Son las 5:36 am, llego a mi acceso habitual de la estación del metro, la santamaría abajo. “El tipo de la llave se quedó dormido” bromea alguien. Caminamos hasta el siguiente acceso, también cerrado, por un momento uno se pregunta si la estación estará toda cerrada, si el sistema está prestando servicio, pero logramos ver un tercer acceso que está abierto, cruzamos la calle, la gente sube y baja por las escaleras mecánicas detenidas hace meses, escojo hacerlo por las escaleras estructurales, mis rodillas lo agradecen. La caseta, donde un operador solitario habla por teléfono tiene un cartón sobre la ventanilla de atención al público, no hay venta de boletos hasta después… después de las siete, después de las ocho, después que alguien llegue, después de quién sabe qué. Hay un torniquete liberado para el acceso, de todas formas el mecanismo de control y validación no se usa en ningún torniquete desde hace mucho… ya se cuenta en años. El deterioro del sistema tiene muy larga data. Bajo al andén, en la escalera paso junto a un señor que se desplaza con dolorosa dificultad e imagino cuánto extraña las escaleras mecánicas en funcionamiento. Hay papeles en el suelo y a la vista están sólo los tornillos que alguna vez sostuvieron los discretos contenedores de basura del equipamiento original de las estaciones.  

Pasa el tiempo, algunas personas se sientan en las escaleras o en el piso del andén. Pasa el tiempo. Más usuarios se suman a la espera. Hace calor, una señora se abanica, parece que ni siquiera el sistema de ventilación está funcionando. Un tren se acerca, la gente se moviliza innecesariamente porque viene con las luces apagadas y no se detiene. Mientras pasa frente a mí veo una mancha alargada sobre un lateral del vagón, un líquido corrió por allí dejando una seca estela entre anaranjada y marrón, eran otras épocas cuando los lavaban a diario. Los altavoces mudos, el protocolo de avisar con anticipación que el tren que ingresa al andén no presta servicio en esta estación no se cumple, otro protocolo que no se cumple. Hay murmullos, ya tengo quince minutos esperando por el tren, otros tienen más, las caras dicen tanto. Se acumula más gente. A través de los altavoces, una voz femenina muy poco amable recuerda que los usuarios no deben sentarse en las escaleras o en el andén, que deben cumplir ésta y todas las normas, que colaboren. Más murmullos, algunos se levantan, otros no. Pasa el tiempo. Llega un tren en la otra dirección. Movimiento, pasos apresurados. Faltan pedazos en el recubrimiento anti-resbalante del piso, pienso que alguien puede tropezar, ocurre. Llega un tren en la dirección a la que voy. Me coloco a un lado de la puerta que se abre, usuarios apresurados salen y entran, hay algunos empujones. Suena la señal de cierre de puertas me apuro también, pero la puerta no se mueve, la señal vuelve a sonar y esta vez sí hay cierre. Me mantengo de pié porque mi trayecto es sólo de una estación esta vez, busco un paral vertical para sostenerme, los horizontales son altos y los elementos colgantes para sujetarse ya no están. En el piso gris claro se ven grandes manchas de sucio a lo largo del vagón. Hay aire acondicionado, la señora guarda el improvisado abanico de cartón, el tren inicia movimiento con brusquedad, me sostengo con más fuerza, agradezco no tener que hacer un viaje largo. Pueden ser escabrosos los viajes, sin contar cuando hay eventos extremos… fallas de luz, choques, descarrilamientos. Los accidentes ya se incorporaron a la historia del metro, lamentablemente.
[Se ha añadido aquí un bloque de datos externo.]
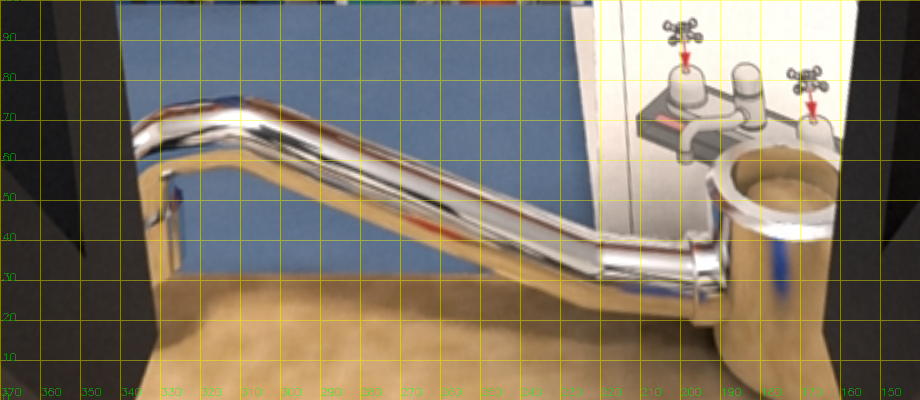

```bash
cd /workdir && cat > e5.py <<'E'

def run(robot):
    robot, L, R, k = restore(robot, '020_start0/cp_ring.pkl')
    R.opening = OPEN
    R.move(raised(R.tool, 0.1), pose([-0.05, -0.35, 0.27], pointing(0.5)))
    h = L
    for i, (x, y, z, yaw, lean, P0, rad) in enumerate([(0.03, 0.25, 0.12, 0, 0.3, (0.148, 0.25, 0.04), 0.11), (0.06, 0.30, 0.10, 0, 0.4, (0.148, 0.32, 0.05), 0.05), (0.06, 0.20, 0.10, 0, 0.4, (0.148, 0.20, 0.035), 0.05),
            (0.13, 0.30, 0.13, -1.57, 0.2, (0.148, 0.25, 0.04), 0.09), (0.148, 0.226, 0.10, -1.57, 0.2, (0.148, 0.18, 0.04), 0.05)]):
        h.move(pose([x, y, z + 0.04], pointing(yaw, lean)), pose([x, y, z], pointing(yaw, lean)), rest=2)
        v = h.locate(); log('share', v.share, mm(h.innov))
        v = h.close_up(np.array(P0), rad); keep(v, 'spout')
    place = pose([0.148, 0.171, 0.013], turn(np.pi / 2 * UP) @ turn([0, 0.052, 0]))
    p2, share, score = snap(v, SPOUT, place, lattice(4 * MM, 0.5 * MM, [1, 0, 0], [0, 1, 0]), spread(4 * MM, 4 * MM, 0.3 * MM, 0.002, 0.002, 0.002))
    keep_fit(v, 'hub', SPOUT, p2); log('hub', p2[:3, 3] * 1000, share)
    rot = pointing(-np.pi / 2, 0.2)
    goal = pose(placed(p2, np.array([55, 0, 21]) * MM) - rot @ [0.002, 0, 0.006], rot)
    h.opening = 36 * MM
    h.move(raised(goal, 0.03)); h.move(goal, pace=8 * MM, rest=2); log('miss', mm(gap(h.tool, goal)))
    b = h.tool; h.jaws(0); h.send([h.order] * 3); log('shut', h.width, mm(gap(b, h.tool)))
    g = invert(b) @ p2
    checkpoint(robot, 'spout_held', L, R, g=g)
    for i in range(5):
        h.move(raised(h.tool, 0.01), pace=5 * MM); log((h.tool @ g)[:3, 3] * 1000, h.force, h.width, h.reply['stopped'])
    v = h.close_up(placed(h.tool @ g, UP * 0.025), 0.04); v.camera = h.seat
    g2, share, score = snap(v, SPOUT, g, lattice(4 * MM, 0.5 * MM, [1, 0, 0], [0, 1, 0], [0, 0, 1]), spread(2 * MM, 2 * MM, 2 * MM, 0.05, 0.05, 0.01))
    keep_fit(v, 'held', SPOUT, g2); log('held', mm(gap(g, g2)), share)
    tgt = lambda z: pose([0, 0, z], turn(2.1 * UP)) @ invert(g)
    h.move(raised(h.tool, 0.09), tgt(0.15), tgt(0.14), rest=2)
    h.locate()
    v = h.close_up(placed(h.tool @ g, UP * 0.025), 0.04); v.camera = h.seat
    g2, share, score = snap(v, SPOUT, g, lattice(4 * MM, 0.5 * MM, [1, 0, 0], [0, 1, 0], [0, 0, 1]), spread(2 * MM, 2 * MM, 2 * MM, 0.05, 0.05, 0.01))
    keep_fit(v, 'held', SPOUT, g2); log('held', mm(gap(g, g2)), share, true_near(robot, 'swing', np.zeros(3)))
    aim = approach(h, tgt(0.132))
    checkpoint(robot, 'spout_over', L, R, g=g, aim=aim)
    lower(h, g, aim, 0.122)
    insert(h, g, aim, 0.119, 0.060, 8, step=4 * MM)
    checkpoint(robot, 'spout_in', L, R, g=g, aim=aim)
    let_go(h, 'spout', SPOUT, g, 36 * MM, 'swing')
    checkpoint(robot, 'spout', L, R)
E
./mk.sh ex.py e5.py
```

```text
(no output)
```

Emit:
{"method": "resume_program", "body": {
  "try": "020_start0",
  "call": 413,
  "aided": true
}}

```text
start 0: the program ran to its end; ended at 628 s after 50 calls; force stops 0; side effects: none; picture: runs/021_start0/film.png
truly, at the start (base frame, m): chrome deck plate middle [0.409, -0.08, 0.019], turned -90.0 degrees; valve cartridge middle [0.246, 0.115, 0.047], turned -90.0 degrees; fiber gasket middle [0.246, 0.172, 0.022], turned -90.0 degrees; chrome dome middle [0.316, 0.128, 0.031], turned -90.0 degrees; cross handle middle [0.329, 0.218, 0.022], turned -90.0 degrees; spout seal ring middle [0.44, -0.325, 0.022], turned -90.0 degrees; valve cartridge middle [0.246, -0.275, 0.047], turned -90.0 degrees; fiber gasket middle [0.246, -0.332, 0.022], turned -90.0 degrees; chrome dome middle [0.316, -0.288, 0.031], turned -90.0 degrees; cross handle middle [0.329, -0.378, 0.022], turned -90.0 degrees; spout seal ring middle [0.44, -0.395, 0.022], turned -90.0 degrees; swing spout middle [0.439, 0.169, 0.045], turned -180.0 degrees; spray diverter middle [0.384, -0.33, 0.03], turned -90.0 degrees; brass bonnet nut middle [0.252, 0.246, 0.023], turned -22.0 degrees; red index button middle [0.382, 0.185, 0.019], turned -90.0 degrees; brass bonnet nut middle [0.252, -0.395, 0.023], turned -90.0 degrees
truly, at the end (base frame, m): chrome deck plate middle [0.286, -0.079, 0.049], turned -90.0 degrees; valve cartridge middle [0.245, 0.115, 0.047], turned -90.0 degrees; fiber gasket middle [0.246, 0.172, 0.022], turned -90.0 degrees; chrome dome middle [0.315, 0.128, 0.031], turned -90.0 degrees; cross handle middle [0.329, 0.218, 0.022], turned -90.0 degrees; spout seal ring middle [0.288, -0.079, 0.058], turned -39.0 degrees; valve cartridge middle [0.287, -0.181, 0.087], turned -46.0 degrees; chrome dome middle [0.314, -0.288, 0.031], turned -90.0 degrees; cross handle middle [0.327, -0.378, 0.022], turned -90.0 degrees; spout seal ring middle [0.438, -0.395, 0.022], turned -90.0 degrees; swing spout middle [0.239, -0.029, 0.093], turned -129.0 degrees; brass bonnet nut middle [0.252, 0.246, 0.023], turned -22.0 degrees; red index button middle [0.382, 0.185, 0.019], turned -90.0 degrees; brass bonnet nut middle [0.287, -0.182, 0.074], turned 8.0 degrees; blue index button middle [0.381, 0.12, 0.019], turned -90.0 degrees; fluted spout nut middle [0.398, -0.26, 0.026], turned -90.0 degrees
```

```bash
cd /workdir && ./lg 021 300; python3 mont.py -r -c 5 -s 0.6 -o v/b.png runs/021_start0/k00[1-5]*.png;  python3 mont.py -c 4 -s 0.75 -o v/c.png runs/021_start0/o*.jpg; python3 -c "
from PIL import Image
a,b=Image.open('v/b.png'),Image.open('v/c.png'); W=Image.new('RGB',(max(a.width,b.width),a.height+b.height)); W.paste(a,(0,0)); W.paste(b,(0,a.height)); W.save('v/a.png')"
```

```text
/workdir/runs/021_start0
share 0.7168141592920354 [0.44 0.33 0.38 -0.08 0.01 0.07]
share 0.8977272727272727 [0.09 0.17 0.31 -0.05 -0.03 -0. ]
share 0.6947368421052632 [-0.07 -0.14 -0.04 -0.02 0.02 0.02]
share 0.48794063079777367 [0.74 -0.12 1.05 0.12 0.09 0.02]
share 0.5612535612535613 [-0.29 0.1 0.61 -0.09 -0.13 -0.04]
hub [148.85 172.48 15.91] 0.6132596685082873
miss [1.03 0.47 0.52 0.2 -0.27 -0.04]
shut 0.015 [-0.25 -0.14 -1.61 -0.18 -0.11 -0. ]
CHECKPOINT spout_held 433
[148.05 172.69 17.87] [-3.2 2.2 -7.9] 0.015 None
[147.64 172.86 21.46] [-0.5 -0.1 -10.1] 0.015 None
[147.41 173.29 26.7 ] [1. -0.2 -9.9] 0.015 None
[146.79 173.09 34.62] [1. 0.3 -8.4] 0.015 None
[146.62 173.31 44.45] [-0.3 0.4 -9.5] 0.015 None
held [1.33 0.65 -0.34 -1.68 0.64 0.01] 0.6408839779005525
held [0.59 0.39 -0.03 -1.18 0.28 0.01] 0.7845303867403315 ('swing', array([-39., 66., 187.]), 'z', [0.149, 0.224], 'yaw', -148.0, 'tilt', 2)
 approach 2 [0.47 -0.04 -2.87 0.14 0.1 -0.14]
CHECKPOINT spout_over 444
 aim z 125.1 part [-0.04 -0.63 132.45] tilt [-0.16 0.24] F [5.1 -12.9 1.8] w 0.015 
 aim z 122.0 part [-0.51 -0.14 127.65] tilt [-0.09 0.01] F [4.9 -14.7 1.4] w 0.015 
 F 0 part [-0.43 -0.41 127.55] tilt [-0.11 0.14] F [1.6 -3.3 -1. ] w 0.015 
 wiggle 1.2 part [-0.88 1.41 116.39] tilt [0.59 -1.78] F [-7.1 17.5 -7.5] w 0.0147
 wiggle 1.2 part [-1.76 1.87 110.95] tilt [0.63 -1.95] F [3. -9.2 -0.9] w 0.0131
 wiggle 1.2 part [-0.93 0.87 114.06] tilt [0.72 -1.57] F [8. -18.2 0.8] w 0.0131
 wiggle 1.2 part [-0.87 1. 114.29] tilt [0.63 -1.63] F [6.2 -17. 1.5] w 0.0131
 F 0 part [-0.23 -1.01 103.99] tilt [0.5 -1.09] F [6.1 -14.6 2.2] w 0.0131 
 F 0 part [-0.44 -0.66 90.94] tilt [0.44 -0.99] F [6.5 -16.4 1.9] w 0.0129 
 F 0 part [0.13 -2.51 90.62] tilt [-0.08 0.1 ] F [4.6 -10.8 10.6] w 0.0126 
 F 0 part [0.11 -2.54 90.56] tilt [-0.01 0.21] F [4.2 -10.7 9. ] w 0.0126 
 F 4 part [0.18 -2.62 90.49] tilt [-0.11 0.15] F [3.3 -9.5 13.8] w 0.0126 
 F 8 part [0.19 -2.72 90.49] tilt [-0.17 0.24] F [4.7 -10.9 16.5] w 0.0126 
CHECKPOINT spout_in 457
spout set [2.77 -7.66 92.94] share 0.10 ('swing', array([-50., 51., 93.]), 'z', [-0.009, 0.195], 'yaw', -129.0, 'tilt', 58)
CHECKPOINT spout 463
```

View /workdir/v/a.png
Llego a la estación que es mi destino. Hay mucha gente en el andén que se apresura a entrar en cuanto abren las puertas, salgo entre más empujones y más comentarios. El ambiente también está caliente aquí. Ninguna de las escaleras mecánicas a la vista funcionan, una persona se ha sentado en las escaleras fijas y los que quieren pasar protestan. Subo, es constante el flujo de gente pasando en los torniquetes, liberados aquí también, sin cobrar aquí también. Subo más y salgo a la calle, agradezco la brisa fresca de las seis de la mañana.

Pasé 25 minutos en ese espacio subterráneo. 25 minutos de mal servicio en un sistema de transporte que fue ejemplo de eficiencia. La gerencia de la destrucción ha hecho su trabajo.